Произошло это, видимо, вчера, во время моего отсутствия. Мадам Несторофф — пленительные глаза широко распахнуты, — вероятно, пошла на «Космограф» специально для свидания с Нути; увиделась с ним, как ни в чем не бывало, так случайно встречаются с другом или с добрым знакомым после долгих лет разлуки; а мотылек, не зная про расставленные на него сети, замахал крылышками, он ликует.

Но вот как Луизетта ничего не заметила?

Да-с, этого удовольствия мадам Несторофф лишилась. Вчера Луизетта, желая отметить папино возвращение домой, не пошла с господином Нути на «Космограф», и мадам Несторофф упустила возможность показать этой вздорной девчонке, не пожелавшей накануне принять ее приглашение, как быстро — стоит только захотеть — она может увести от любой вздорной девчонки всех безумных молодых людей, грозящих устроить скандал; стоит только свистнуть, и они у ее ног, приручены, одурманены одним лишь шелестом шелковых юбок и гравия, который отскакивает от ее зонтика.

Вечером, ничего не подозревая, Луизетта увидела возвратившегося домой молодого человека: его словно подменили.

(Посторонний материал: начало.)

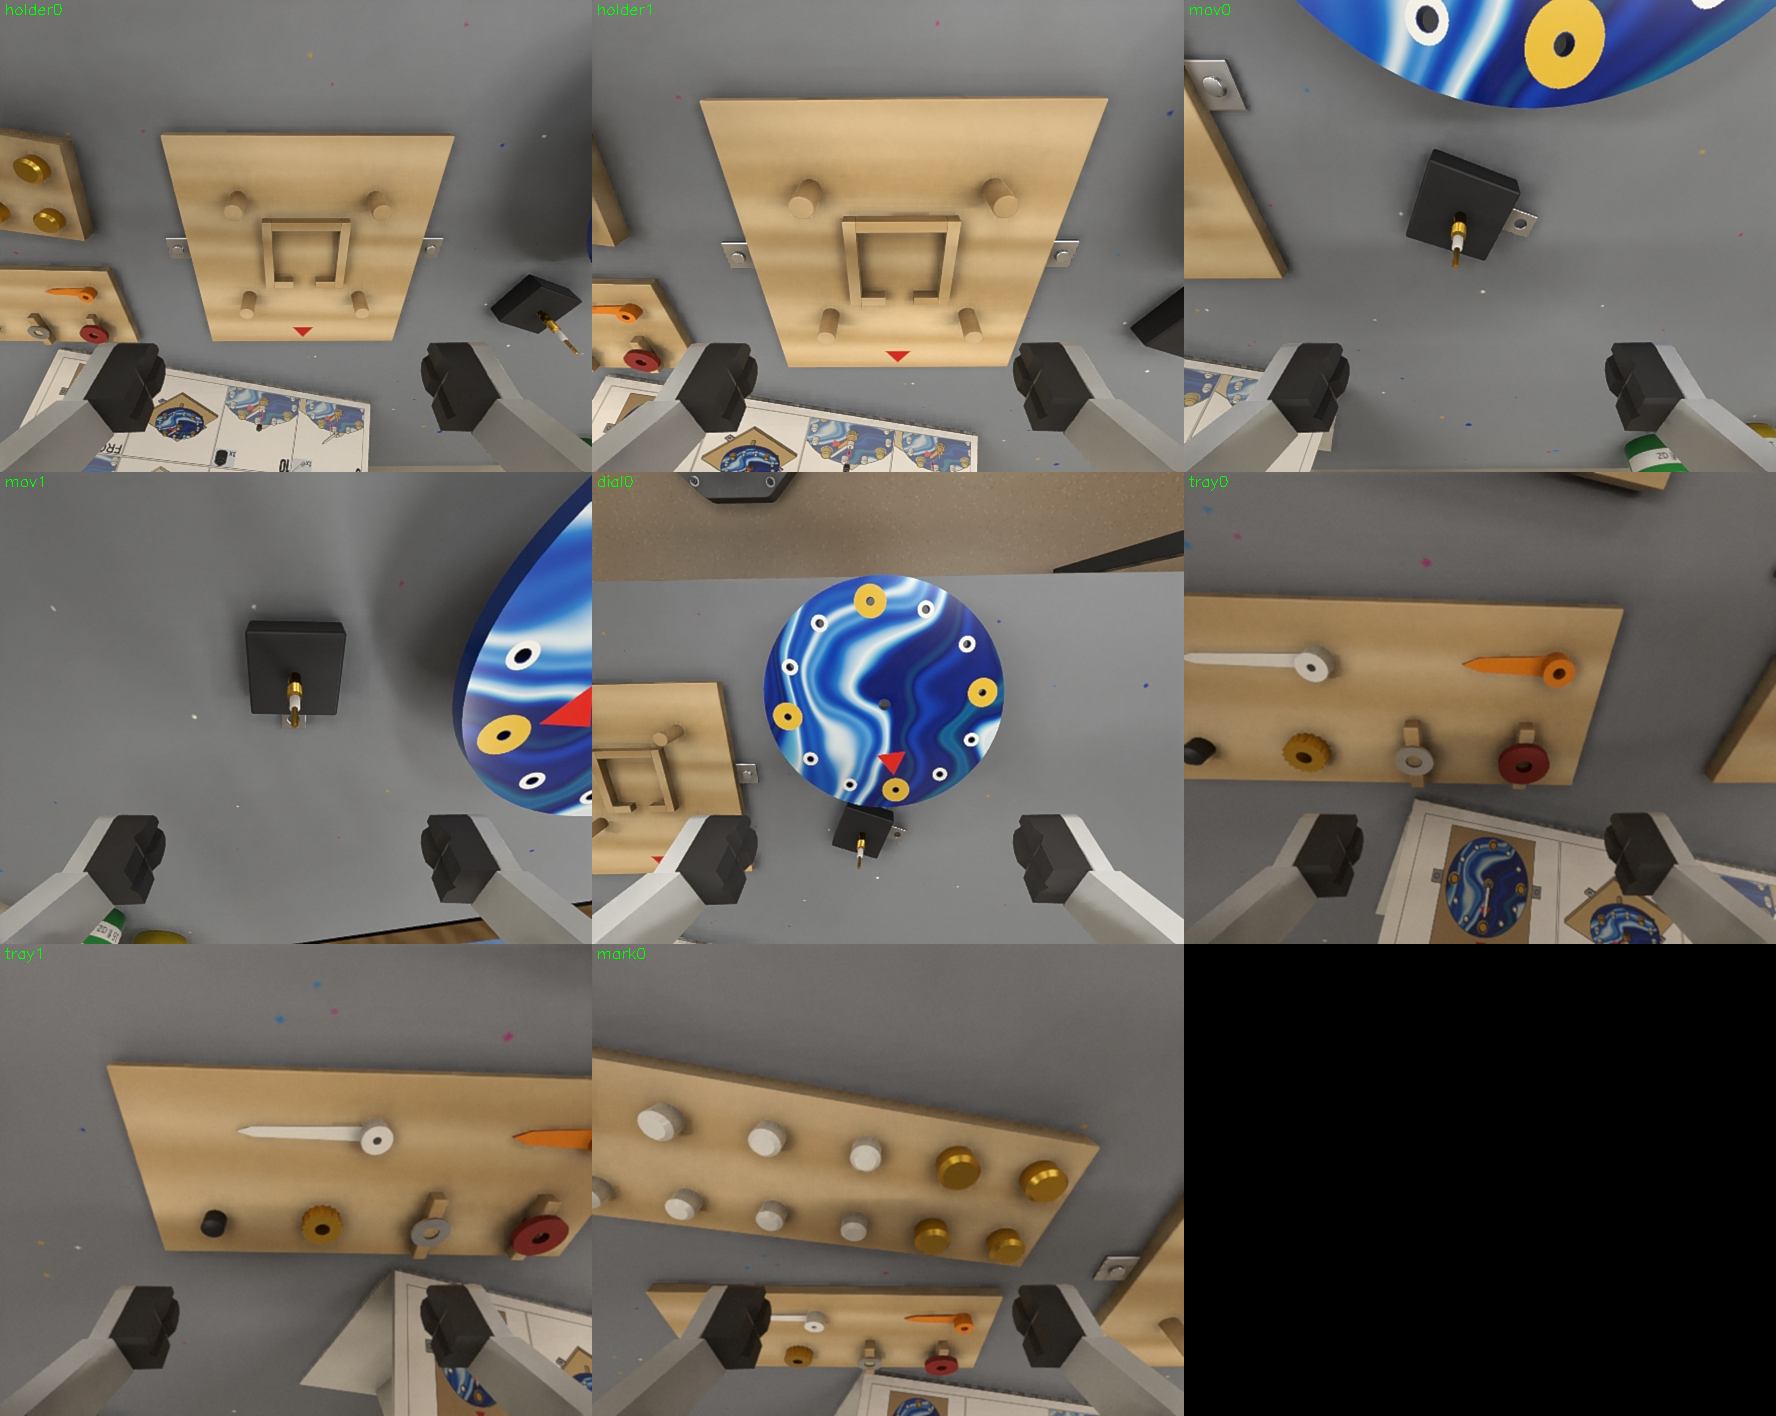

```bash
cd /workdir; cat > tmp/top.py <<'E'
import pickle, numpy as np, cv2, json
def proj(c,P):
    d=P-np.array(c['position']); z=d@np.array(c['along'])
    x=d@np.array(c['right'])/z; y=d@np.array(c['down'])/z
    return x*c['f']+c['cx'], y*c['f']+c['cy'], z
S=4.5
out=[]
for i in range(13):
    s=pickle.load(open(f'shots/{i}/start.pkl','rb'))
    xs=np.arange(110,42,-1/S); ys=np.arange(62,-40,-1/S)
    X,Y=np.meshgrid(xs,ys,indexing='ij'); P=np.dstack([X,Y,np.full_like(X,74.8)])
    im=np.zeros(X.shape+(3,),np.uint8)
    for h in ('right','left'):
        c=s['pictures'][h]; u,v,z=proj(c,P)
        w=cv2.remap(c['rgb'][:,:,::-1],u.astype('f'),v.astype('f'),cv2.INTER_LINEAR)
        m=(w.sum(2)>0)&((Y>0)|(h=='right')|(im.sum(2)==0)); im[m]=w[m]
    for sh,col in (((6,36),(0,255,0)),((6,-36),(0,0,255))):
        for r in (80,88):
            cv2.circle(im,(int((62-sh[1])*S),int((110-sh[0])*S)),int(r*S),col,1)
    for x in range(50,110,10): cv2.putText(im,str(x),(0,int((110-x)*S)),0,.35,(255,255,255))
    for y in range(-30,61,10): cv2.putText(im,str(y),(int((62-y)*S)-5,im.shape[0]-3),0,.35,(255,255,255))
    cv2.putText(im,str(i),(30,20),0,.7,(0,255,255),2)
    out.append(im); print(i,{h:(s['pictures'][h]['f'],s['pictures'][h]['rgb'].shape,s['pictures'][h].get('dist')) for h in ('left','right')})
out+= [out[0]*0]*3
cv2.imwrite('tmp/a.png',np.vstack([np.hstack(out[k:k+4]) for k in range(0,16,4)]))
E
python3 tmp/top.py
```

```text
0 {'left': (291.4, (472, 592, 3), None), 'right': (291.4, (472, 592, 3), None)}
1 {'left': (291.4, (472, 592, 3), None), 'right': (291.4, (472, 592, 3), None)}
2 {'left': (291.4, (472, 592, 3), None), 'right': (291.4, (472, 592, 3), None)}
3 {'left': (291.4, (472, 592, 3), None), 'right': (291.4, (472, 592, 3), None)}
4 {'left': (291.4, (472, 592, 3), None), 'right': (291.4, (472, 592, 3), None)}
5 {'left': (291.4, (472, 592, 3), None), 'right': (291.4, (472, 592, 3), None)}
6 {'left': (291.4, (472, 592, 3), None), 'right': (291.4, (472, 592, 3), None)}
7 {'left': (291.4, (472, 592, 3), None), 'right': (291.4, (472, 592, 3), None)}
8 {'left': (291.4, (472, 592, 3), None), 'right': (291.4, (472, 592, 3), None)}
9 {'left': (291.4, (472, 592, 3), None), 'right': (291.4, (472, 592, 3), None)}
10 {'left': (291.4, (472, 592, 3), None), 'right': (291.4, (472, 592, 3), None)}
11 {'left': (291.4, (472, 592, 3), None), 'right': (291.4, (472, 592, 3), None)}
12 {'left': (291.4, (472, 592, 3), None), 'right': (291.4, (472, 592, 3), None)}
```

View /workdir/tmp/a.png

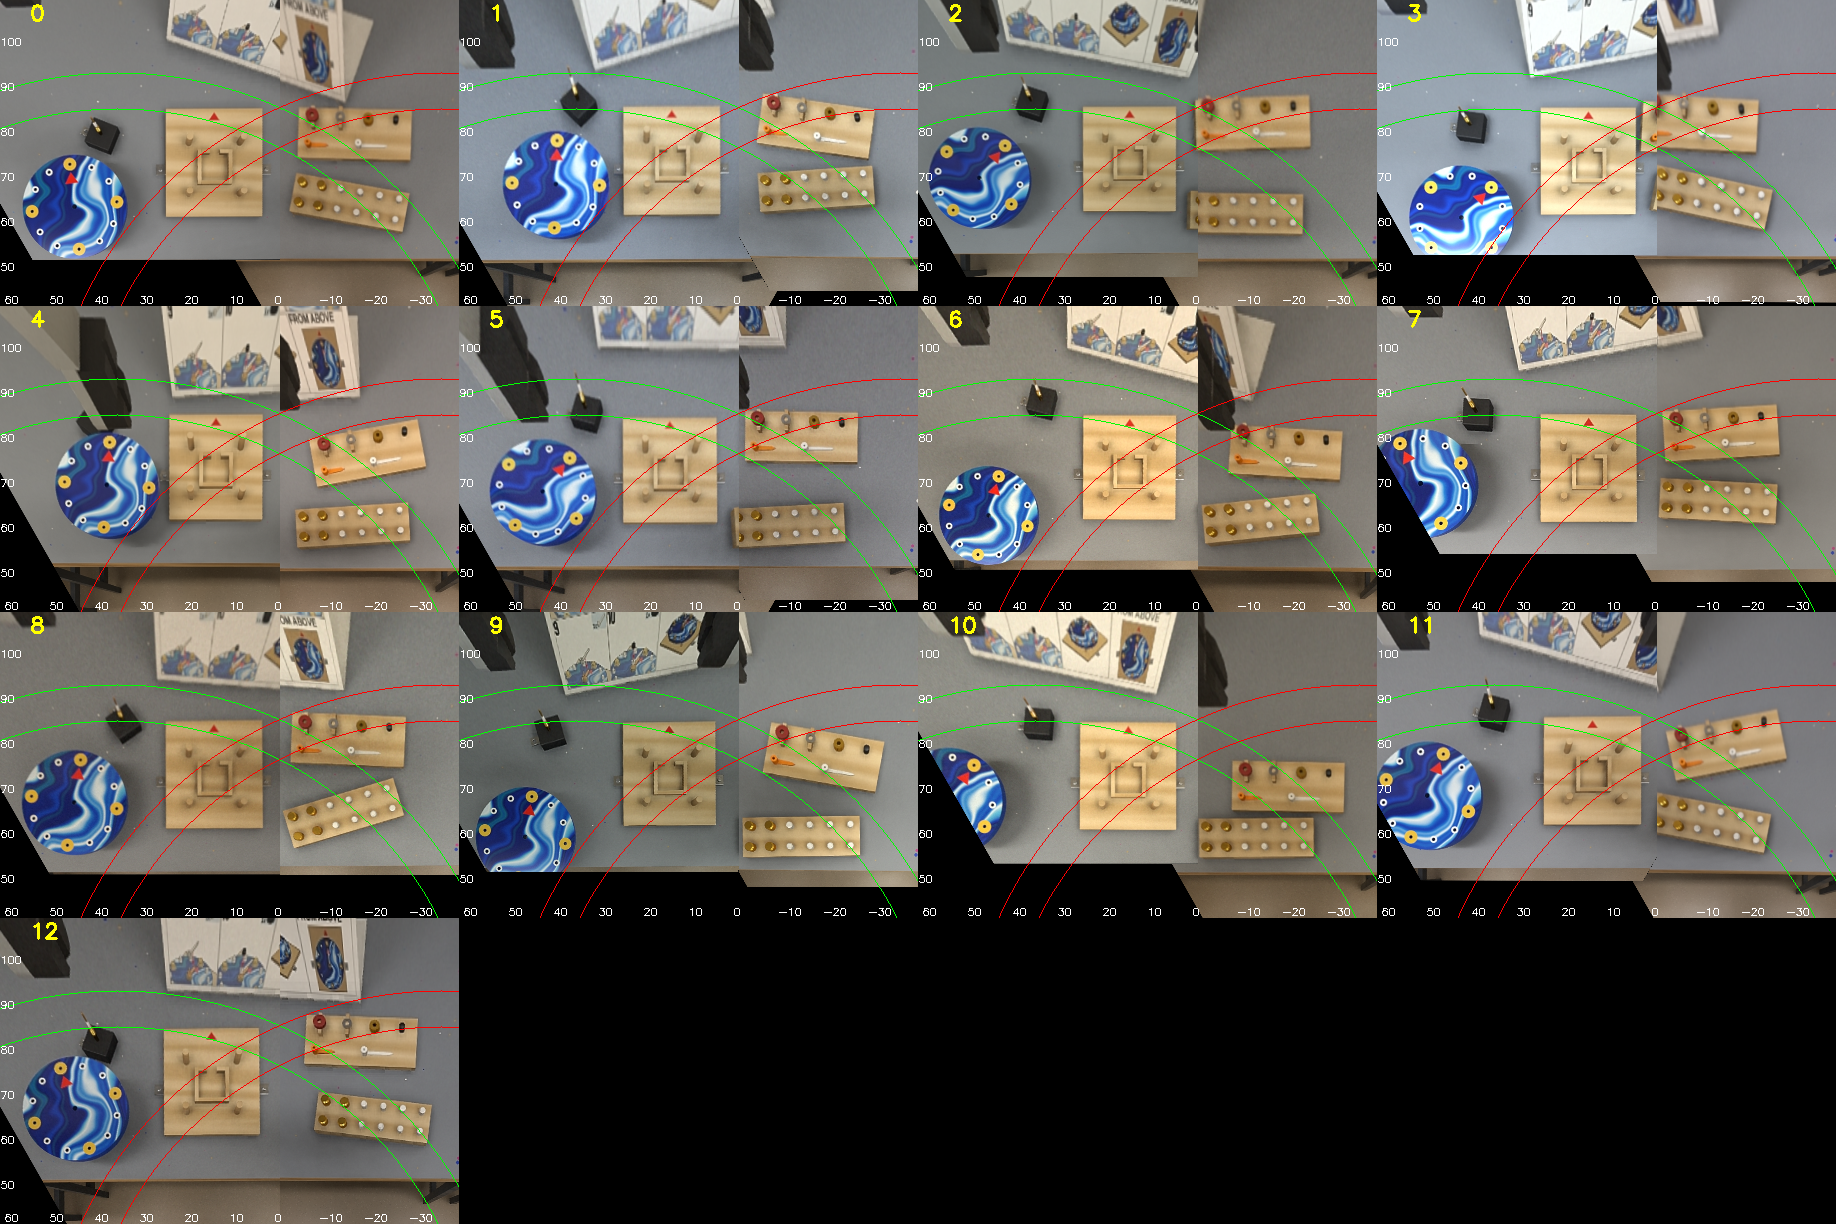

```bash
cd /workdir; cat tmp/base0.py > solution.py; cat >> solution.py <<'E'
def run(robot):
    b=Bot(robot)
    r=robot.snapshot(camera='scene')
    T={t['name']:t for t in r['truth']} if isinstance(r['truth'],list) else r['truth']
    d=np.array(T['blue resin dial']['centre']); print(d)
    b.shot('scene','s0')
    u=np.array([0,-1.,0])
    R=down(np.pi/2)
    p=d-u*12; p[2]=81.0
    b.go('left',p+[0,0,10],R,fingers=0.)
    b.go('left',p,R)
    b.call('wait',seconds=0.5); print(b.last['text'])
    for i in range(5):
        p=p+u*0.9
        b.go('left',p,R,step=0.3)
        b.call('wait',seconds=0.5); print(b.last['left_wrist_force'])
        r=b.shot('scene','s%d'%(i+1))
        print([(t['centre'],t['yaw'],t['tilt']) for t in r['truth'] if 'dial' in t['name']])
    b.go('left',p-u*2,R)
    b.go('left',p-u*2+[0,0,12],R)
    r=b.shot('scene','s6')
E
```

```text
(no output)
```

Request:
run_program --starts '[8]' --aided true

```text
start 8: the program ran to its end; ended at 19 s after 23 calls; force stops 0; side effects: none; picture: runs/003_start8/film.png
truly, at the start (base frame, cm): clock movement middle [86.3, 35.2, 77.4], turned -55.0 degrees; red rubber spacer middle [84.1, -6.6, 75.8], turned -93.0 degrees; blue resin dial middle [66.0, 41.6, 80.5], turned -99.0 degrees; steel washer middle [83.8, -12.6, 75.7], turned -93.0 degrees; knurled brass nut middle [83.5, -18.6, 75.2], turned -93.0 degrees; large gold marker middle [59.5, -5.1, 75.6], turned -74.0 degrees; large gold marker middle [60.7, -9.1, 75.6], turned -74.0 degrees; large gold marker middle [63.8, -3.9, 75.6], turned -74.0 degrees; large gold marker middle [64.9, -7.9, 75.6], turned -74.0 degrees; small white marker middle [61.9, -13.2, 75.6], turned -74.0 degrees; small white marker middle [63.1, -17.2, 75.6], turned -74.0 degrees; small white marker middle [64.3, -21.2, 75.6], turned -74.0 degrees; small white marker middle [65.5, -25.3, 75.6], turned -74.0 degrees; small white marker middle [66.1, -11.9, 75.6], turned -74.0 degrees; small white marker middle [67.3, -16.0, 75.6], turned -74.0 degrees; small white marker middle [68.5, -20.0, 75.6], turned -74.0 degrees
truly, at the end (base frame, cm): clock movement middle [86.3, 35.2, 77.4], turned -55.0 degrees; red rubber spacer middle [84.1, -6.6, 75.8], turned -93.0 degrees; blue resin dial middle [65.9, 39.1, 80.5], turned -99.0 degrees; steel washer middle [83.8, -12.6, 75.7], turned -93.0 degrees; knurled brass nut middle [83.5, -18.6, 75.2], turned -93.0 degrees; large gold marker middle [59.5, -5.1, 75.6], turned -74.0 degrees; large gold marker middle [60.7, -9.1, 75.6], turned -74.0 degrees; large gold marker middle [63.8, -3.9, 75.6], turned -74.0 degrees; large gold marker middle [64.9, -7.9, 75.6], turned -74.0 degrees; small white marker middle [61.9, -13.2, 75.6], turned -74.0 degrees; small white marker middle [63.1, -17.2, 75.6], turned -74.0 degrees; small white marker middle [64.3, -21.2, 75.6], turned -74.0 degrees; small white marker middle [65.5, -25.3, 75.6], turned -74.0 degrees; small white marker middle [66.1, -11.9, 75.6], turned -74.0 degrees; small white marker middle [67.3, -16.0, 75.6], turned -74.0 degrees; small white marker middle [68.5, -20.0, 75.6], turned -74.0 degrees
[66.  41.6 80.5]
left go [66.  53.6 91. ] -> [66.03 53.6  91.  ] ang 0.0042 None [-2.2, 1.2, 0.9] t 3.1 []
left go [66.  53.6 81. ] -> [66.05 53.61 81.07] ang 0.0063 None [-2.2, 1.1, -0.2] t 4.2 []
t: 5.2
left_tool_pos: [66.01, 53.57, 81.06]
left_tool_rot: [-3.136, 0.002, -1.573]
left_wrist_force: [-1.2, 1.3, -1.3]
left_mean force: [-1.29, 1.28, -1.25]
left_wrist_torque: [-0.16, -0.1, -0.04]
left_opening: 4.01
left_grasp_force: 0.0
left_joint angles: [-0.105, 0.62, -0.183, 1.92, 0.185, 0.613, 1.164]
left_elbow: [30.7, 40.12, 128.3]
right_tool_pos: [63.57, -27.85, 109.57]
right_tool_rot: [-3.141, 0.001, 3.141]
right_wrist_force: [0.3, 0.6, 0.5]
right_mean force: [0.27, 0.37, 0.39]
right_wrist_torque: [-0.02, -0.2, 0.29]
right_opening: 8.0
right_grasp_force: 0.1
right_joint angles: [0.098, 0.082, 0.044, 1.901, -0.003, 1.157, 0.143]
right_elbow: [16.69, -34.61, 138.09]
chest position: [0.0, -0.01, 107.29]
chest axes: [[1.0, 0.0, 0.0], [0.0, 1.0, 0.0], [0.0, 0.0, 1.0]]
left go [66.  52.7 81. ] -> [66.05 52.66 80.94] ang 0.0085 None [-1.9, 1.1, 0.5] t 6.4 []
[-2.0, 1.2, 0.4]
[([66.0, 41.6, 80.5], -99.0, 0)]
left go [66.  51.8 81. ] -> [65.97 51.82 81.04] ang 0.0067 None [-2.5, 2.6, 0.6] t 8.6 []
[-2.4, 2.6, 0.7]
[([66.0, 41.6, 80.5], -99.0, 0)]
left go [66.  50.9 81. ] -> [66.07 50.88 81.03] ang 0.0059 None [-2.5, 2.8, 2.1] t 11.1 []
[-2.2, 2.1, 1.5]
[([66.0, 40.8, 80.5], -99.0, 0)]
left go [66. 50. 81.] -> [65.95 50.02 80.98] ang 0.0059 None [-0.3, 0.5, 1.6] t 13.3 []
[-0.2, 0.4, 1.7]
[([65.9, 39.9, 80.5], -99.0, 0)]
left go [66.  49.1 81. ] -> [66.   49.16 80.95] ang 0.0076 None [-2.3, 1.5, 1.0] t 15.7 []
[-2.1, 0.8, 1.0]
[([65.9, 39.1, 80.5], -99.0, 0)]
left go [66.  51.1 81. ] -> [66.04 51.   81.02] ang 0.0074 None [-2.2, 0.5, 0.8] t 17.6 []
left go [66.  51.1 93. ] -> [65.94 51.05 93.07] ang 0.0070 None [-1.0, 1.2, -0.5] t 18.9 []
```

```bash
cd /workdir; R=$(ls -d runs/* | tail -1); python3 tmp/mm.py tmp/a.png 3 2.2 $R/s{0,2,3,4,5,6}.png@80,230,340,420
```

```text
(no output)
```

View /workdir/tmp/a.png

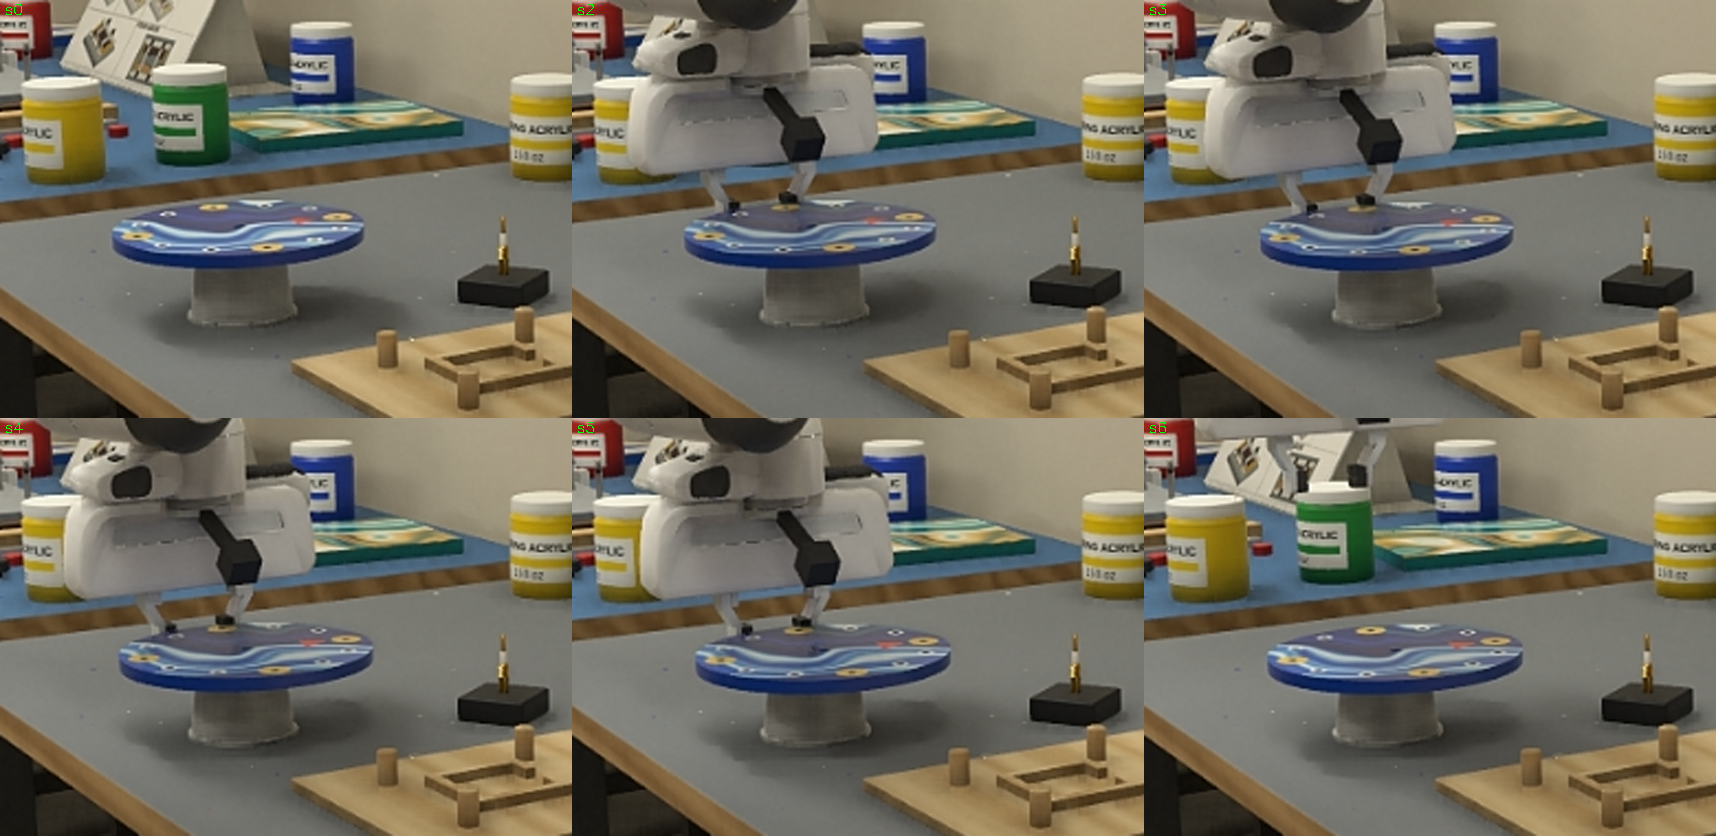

Вдохновенный, радостный, веселый. Разве могла она предположить, что эта перемена вызвана встречей с Несторофф? Ведь об этой встрече она каждый раз думает с содроганием, и все ей рисуется в красных и черных тонах, переполох, безумие, трагедия. Она решила, что эта перемена в нем связана с папиным возвращением домой. Ибо как иначе объяснить веселье и радость? Стало быть, на душе у него теперь легче, его сердце раскрылось настолько, что способно разделять радость других людей. Так, конечно, думала Луизетта вчера вечером, но не сегодня.